The new PCN DES- What is it and should I be worried?

The new PCN DES- What is it and should I be worried?
posted 06 February 2020 in category General

This winter has brought an additional challenge for general practice. It appeared in the form of the draft outline of the Network Contract Direct Enhanced Service (the DES, for short).  

The DES was published in December 2019, ahead of rollout from April 2020, and has caused plenty of concern. And yet it could be a step closer to the holy grail: making everyone who works in general practice less busy, eventually, or at least containing rising workloads. 

The DES aims for real change through the introduction of Primary Care Networks (PCNs). A PCN is a group of general practices banding together with other local community services to provide care collaboratively. PCNs will receive additional funding to hire new roles. They will also, however, be expected to deliver seven new service specifications:  

  • Structured Medication Reviews and Optimisation 

  • Enhanced Health in Care Homes (jointly with community services providers) 

  • Anticipatory Care (jointly with community services providers) 

  • Personalised Care 

  • Supporting Early Cancer Diagnosis 

  • Cardiovascular disease case-finding  

  • Locally agreed action to tackle inequalities 

Many people are, understandably, worried about this. The DES states that ‘there has been an enthusiastic response to PCNs across the country: over 99% of practices have signed up to participating’. This is true, but with so much funding tied into the new arrangements, they would be difficult to turn down. We hear during our work with clients and partners that some GPs have concerns about the level of clinical and financial responsibility they are adopting as the new leaders of large organisations, rather than of just their own practices. They also worry about the amount of time it will take to set up yet another organisational structure, when they do not have enough to do their day jobs as it is. They feel that, as part of a larger network, they will lose the autonomy they currently value in their roles. And some patients are worried they will lose their personal connection with their local GP practice, and will no longer be able to see their preferred doctor. 

PCNs are designed to be centred around a local population of 30,000 – 50,000, so the local connection should remain strong. Arguably, PCNs should also give general practice a stronger voice in the health and care system than any individual practice could have alone. At a time when many small practices are closing, working in PCNs may also allow GPs to preserve their autonomy as individual practices, whereas alternative models of primary care at scale might require GPs to join providers as salaried employees. 

Practitioners and patients are nevertheless right to be worried about finding the time to actually do all this. The Kings Fund has warned that ‘the scale and complexity of the implementation and leadership challenge should not be underestimated’. Although GP practices in many areas have experience of collaboration through working in networks or federations, and in ICS development, delivering all primary care services as one integrated system will be a step change.
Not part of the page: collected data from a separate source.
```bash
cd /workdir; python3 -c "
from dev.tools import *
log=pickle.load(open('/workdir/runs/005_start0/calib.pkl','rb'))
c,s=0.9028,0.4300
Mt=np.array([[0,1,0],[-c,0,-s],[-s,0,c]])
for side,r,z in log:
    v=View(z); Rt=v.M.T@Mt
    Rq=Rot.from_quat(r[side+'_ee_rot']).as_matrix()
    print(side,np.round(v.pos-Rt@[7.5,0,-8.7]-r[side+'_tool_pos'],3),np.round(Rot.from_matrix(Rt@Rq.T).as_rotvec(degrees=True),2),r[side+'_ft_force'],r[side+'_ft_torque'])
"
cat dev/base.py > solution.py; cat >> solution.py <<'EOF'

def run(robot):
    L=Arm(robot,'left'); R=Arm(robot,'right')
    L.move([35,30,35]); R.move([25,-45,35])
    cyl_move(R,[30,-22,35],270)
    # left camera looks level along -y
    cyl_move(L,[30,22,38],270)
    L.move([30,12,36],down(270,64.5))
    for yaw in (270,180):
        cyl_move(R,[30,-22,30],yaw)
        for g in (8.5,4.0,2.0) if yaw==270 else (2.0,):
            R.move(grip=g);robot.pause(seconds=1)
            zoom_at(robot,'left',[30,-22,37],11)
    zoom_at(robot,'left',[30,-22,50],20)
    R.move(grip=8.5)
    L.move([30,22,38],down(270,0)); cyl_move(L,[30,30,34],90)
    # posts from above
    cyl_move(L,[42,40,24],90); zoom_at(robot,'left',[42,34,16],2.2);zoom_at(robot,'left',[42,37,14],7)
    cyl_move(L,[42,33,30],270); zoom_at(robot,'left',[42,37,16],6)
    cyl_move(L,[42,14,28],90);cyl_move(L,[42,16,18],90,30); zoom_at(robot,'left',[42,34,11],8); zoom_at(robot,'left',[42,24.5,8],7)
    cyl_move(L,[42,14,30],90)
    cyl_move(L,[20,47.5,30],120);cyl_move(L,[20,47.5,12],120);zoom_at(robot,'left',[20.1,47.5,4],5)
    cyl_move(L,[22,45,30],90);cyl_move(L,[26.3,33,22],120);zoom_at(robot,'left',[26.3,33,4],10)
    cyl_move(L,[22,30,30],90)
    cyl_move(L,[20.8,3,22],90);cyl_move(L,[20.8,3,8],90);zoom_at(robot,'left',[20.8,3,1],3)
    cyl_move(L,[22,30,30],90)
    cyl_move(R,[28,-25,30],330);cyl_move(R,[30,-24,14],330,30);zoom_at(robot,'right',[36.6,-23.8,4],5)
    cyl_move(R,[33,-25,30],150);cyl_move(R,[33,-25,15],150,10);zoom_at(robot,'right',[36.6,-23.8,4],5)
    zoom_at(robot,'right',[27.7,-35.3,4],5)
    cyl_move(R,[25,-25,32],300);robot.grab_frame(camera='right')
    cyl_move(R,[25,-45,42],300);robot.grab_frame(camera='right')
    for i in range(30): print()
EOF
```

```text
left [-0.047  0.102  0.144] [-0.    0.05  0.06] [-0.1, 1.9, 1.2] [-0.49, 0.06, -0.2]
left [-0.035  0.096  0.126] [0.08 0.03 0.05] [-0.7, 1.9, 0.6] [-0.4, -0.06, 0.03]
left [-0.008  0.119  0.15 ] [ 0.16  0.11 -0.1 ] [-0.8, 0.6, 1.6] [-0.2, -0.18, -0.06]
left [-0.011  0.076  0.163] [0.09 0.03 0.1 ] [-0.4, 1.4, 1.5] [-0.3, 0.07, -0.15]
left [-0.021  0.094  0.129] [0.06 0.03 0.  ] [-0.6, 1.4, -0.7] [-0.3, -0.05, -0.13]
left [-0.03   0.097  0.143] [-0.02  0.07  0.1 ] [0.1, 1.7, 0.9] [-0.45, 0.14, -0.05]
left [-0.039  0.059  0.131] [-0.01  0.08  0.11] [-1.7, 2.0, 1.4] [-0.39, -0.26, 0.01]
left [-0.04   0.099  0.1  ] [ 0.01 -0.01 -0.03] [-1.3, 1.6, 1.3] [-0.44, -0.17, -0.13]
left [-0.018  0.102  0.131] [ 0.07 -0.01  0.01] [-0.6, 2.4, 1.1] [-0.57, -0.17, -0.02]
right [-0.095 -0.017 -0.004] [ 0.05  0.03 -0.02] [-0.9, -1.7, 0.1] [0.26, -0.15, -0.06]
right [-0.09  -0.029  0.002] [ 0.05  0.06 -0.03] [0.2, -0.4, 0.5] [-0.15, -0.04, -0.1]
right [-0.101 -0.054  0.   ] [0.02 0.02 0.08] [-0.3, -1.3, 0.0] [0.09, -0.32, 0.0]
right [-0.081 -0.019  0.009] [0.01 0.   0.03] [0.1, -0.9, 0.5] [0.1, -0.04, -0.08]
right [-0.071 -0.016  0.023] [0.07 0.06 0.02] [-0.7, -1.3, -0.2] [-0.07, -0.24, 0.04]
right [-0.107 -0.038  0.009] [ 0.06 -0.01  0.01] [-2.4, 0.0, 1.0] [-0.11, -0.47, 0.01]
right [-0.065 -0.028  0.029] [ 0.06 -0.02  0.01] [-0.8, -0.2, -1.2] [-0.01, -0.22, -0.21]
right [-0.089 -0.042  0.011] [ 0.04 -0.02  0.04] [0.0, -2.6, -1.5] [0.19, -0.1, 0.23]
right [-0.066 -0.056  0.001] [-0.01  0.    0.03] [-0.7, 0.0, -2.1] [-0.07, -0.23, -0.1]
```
And all the other ongoing challenges – recruitment, retention, workload, rising incidence of complex long-term conditions – will need continual attention, of course, while change is implemented at the same time.  

With additional resource (as promised in the DES), and real commitment on the ground, however, implementation successes are possible. We can see this by looking at the most pertinent precursor to the PCN rollout, the Primary Care Home model (PCH). Some areas have seen real improvements since integrating, such as St Austell in Cornwall. In St Austell, one of the four practices in the town was struggling financially and had to hand back its contract. To deal with the resulting influx of patients, the other three merged into a PCH. Collaborating allowed the PCH to address old challenges in new ways, such as tackling inactivity through social prescribing. The PCH’s social prescribing was popular and expanded. It now includes a community matron, a social prescribing navigator, and services ranging from horticulture to art to employment support. GPs in the practices report that forming the PCH has been ‘an overwhelmingly positive experience’.   

Given the level of pressure in the system at present, we feel that it is more important than ever to realise the opportunities contained the next phase of the integration agenda. We will be working closely with our clients in the run up to April 2020 and beyond to support them to make the best of becoming PCNs. And we recommend reading the DES yourself in the meantime, if you get a minute, whatever your role in the system is. Because it will take everyone – doctors, practice managers, nurses, pharmacists and more – to make PCNs a success.